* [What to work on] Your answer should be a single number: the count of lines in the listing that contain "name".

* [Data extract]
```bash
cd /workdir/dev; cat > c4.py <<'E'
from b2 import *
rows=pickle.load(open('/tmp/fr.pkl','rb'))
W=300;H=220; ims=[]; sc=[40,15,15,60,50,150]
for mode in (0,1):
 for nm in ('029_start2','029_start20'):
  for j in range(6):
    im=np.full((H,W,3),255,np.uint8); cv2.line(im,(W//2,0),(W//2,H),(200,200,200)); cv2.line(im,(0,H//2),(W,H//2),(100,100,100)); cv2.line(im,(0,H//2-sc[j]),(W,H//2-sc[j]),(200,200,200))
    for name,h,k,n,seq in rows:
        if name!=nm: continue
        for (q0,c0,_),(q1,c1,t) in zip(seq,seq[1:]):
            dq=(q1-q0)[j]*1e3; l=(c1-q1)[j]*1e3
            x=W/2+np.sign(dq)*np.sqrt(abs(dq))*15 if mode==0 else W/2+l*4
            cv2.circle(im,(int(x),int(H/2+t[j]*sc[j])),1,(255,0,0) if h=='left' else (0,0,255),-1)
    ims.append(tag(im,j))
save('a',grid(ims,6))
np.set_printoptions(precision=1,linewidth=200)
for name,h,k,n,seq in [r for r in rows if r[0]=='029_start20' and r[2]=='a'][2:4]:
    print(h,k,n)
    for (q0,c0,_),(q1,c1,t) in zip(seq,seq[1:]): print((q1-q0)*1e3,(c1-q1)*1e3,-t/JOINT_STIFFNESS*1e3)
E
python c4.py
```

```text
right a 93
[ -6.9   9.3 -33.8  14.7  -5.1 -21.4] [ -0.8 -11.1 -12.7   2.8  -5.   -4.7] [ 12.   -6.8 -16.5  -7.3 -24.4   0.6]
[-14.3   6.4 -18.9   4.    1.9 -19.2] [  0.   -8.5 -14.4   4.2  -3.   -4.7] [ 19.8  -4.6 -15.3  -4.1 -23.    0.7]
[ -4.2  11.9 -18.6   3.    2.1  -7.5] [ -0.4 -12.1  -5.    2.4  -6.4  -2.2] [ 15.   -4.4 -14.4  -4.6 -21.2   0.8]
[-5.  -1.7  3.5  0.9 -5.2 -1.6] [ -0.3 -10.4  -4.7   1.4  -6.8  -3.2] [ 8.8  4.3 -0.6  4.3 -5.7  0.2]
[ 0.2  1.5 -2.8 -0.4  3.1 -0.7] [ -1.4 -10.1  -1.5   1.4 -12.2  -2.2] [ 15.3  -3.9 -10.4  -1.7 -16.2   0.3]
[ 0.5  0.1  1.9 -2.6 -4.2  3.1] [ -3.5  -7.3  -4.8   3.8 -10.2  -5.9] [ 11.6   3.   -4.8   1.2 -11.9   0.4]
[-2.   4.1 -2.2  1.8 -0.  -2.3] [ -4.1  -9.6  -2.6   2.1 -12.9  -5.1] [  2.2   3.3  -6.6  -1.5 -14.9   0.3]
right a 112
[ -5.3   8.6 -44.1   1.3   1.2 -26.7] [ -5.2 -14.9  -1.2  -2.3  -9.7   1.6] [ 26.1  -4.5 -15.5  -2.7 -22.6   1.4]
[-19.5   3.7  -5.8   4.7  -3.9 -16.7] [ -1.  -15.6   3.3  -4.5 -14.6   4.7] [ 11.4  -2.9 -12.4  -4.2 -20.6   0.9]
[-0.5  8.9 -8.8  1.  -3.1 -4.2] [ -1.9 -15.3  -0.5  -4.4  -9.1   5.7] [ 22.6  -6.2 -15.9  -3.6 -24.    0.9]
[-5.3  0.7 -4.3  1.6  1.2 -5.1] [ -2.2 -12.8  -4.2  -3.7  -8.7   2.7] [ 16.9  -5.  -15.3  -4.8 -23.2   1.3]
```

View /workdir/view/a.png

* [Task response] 3